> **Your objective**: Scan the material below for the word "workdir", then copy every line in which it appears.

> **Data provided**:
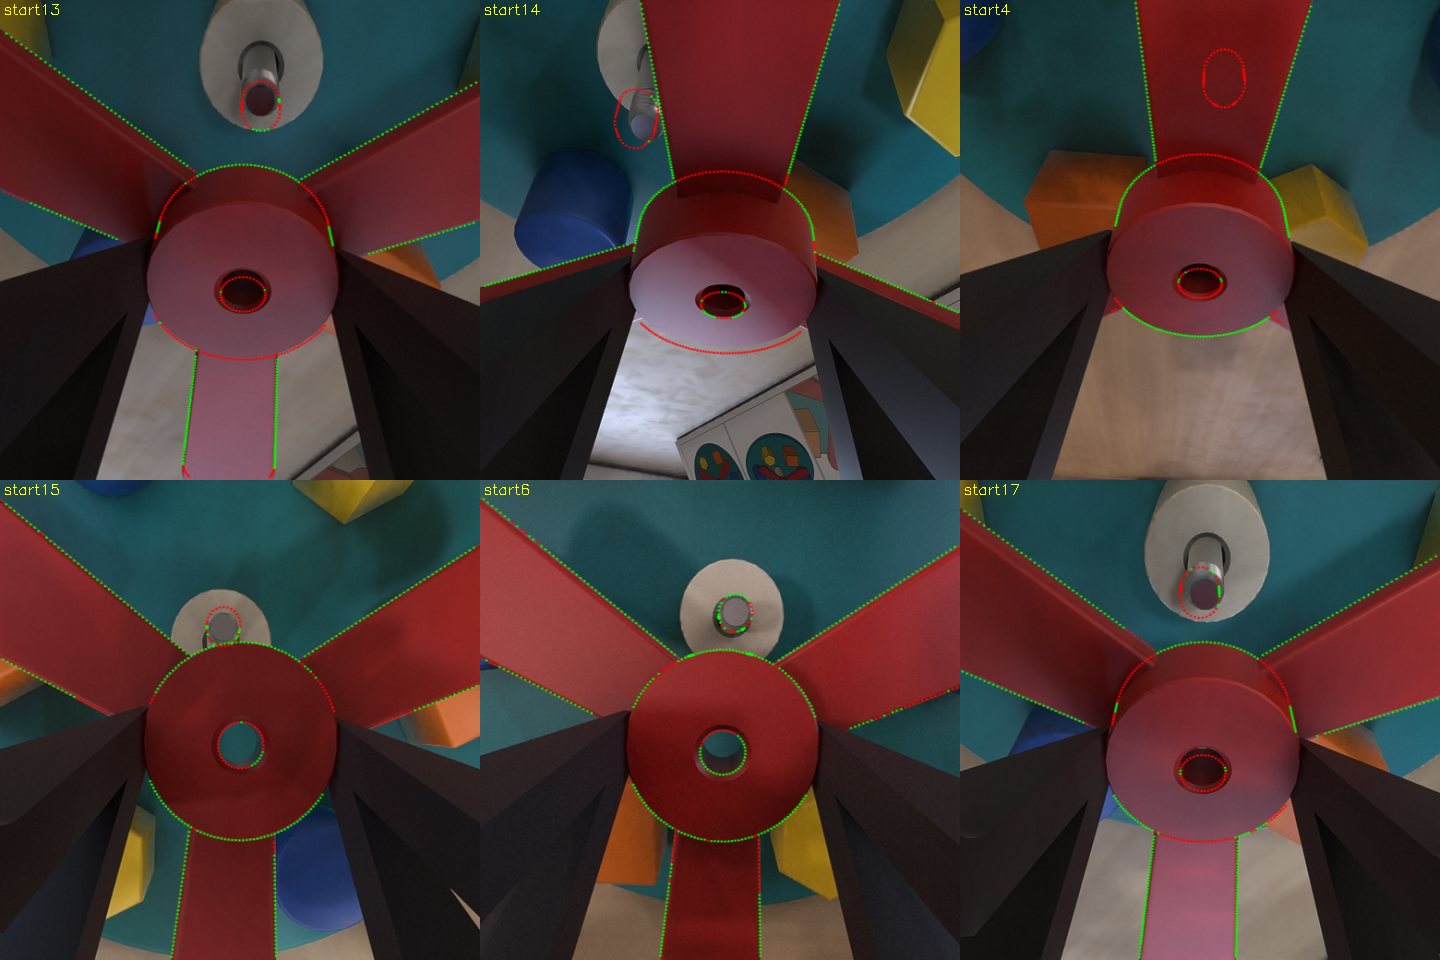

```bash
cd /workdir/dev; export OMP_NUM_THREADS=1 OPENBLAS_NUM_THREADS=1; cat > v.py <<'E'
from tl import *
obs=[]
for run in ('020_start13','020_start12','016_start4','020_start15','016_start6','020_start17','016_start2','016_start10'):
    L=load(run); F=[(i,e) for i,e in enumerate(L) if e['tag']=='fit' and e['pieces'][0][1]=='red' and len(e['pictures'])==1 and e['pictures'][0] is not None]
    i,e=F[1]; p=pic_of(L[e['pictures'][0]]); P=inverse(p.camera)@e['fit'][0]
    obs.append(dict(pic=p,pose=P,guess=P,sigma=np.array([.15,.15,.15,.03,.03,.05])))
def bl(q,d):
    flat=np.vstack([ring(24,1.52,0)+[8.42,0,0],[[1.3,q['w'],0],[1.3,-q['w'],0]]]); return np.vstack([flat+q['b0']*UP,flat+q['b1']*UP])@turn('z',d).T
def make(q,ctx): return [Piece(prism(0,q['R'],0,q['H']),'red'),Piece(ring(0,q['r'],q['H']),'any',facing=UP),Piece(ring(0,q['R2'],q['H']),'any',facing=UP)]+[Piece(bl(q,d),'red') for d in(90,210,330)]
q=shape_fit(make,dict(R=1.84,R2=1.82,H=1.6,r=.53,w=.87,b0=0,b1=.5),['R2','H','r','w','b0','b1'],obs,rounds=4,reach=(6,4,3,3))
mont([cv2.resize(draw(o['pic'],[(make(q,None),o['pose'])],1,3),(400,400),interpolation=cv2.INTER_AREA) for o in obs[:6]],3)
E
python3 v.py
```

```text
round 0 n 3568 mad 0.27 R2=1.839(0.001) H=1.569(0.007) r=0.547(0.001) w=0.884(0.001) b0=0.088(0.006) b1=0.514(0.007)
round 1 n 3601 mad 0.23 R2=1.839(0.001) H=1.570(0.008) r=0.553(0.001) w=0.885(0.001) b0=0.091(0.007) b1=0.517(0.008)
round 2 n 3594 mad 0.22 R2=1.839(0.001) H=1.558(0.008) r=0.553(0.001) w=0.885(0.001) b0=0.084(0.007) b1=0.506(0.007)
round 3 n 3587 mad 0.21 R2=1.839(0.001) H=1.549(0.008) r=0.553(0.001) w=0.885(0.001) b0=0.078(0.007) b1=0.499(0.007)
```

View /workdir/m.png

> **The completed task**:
cd /workdir/dev; export OMP_NUM_THREADS=1 OPENBLAS_NUM_THREADS=1; cat > v.py <<'E'
View /workdir/m.png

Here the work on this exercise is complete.